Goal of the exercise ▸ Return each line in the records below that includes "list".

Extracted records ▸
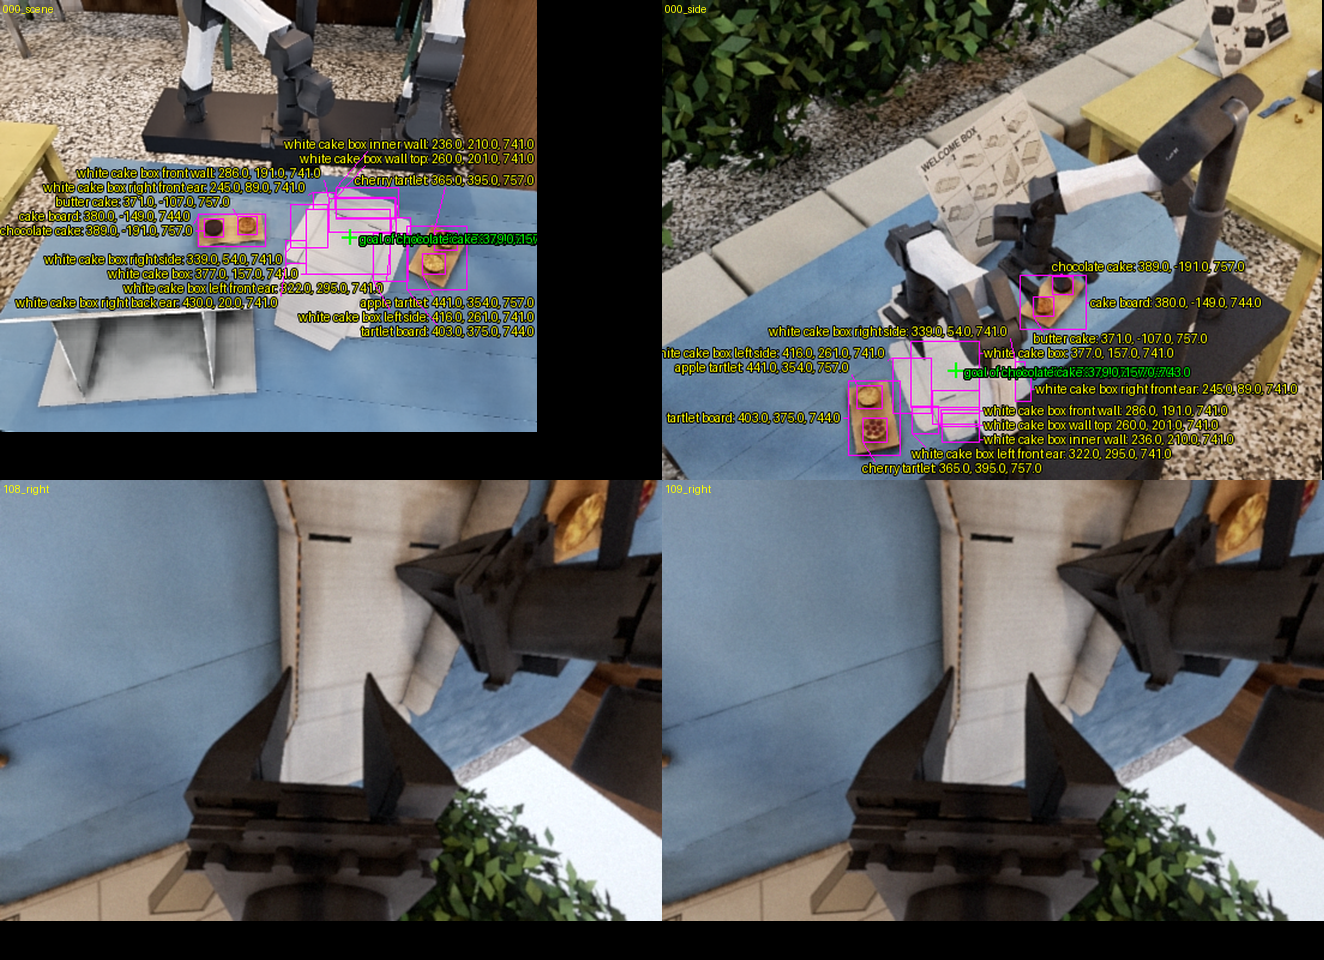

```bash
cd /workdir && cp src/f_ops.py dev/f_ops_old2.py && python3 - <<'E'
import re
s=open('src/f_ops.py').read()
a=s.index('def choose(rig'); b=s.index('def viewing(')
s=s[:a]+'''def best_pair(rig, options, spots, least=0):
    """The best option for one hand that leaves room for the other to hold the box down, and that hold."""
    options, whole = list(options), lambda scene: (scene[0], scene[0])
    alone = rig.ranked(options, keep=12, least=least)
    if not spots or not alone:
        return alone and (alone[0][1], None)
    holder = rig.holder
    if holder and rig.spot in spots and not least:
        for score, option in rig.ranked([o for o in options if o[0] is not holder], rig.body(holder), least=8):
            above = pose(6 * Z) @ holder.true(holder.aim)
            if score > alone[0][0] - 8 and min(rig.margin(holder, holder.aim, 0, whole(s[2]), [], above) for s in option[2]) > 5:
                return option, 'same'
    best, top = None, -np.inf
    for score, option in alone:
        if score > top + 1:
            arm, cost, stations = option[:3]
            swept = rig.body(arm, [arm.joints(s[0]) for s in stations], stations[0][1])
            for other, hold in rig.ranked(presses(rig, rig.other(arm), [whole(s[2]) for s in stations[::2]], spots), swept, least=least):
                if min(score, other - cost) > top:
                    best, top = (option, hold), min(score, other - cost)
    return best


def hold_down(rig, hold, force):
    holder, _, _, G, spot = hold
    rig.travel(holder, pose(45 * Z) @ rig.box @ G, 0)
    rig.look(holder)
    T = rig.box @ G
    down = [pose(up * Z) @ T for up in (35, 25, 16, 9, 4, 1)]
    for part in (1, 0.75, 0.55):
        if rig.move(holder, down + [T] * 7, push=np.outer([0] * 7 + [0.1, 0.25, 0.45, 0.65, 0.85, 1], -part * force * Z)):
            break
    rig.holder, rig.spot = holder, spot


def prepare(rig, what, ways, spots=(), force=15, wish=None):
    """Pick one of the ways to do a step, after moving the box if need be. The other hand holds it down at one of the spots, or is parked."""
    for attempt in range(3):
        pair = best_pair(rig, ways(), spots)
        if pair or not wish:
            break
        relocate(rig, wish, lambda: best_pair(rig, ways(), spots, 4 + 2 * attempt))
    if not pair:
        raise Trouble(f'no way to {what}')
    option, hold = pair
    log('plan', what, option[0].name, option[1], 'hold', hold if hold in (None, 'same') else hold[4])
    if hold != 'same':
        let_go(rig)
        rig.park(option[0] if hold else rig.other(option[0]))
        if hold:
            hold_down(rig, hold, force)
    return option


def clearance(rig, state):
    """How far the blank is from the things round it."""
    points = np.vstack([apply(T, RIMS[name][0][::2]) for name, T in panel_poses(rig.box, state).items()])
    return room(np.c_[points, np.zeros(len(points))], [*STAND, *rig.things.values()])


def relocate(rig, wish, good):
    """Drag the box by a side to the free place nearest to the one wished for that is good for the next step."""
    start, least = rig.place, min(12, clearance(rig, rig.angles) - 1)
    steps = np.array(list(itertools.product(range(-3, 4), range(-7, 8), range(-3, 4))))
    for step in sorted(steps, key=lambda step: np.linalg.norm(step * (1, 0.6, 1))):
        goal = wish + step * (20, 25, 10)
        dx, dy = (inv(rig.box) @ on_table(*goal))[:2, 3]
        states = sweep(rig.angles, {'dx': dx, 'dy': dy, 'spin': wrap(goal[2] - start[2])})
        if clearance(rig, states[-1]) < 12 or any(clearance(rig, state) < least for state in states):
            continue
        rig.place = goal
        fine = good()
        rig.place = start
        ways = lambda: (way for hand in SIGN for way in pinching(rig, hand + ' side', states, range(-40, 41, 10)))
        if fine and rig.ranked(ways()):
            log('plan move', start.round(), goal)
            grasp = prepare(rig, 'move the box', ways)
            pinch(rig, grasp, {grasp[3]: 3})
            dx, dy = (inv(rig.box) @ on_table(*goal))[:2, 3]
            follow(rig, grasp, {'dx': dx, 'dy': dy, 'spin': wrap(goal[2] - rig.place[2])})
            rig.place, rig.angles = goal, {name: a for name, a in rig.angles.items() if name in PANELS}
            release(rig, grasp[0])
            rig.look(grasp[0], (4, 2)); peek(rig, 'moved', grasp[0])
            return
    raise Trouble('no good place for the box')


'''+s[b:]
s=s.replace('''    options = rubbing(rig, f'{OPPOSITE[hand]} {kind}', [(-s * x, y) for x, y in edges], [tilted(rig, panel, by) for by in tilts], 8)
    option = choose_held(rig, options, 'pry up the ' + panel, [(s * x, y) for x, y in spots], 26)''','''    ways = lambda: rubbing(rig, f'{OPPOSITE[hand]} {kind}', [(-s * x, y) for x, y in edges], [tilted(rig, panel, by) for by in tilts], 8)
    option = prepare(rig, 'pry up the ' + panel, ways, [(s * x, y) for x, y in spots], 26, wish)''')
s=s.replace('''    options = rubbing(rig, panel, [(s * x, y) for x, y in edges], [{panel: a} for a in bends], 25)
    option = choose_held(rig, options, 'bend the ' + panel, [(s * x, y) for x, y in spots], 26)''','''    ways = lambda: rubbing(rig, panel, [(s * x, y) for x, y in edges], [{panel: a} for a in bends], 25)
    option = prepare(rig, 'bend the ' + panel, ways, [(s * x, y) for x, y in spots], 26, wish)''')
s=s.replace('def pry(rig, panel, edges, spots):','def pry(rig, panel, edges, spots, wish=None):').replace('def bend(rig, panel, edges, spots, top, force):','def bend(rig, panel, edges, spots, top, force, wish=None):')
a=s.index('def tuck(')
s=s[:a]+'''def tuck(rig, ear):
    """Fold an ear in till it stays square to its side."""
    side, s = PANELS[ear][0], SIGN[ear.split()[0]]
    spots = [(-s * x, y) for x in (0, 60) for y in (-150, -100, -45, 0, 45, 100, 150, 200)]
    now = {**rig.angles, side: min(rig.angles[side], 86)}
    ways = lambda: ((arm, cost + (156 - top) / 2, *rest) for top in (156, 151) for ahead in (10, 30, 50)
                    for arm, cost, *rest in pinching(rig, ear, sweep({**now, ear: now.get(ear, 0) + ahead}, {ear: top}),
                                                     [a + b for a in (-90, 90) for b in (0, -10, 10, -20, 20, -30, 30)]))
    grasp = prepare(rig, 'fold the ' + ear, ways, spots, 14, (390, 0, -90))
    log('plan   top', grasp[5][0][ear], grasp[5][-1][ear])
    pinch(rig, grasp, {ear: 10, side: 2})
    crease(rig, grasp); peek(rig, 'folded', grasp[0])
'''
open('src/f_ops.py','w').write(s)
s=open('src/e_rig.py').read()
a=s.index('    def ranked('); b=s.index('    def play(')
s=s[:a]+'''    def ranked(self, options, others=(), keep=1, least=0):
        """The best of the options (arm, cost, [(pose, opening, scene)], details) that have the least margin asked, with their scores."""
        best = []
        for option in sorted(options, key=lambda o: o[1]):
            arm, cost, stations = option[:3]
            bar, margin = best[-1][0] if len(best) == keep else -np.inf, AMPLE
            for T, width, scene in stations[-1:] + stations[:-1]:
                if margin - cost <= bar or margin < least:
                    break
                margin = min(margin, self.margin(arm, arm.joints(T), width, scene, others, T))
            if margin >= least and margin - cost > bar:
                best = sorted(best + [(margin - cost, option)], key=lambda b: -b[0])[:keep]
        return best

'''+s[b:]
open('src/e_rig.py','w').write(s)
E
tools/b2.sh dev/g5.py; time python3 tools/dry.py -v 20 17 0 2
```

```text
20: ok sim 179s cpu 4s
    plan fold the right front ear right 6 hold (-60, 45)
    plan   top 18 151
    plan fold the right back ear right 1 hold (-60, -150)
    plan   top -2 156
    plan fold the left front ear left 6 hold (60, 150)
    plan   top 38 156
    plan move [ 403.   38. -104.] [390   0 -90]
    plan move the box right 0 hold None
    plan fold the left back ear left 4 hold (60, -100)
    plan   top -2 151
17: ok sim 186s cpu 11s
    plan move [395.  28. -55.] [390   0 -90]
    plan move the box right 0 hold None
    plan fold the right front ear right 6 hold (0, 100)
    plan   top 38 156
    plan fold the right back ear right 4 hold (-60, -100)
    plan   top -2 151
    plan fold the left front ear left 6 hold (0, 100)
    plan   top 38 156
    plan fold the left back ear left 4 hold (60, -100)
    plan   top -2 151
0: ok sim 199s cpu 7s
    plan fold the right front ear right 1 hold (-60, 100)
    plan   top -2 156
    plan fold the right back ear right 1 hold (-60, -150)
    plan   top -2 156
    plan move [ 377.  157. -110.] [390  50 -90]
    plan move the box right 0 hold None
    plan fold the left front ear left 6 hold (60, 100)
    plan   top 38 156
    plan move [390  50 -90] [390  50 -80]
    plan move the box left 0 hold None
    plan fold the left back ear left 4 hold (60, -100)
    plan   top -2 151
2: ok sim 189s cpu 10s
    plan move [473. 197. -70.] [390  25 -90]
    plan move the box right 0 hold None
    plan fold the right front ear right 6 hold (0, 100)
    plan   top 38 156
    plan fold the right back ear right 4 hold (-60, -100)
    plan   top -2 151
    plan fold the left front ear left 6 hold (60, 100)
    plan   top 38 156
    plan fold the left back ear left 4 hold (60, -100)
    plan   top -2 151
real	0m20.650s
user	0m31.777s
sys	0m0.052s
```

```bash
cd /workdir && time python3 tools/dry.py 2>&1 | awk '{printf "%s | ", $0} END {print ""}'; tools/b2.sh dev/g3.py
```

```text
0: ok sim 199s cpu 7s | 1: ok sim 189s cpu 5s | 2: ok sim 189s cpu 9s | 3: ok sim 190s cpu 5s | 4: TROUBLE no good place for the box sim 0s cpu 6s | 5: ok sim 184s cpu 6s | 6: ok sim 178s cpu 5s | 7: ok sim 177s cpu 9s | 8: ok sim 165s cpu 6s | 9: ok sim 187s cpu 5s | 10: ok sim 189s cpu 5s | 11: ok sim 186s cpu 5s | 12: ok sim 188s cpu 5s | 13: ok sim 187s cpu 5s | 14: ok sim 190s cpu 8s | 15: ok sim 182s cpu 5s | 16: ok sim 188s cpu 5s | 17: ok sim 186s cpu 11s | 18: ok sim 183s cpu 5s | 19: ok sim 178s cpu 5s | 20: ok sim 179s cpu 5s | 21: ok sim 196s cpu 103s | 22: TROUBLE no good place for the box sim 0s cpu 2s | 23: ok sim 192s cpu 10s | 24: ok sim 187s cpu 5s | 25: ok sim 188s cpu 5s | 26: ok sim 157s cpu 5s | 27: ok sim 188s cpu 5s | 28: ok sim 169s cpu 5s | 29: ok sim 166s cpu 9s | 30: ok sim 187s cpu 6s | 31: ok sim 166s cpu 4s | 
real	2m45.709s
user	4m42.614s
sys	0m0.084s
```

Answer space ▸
    options, whole = list(options), lambda scene: (scene[0], scene[0])
    steps = np.array(list(itertools.product(range(-3, 4), range(-7, 8), range(-3, 4))))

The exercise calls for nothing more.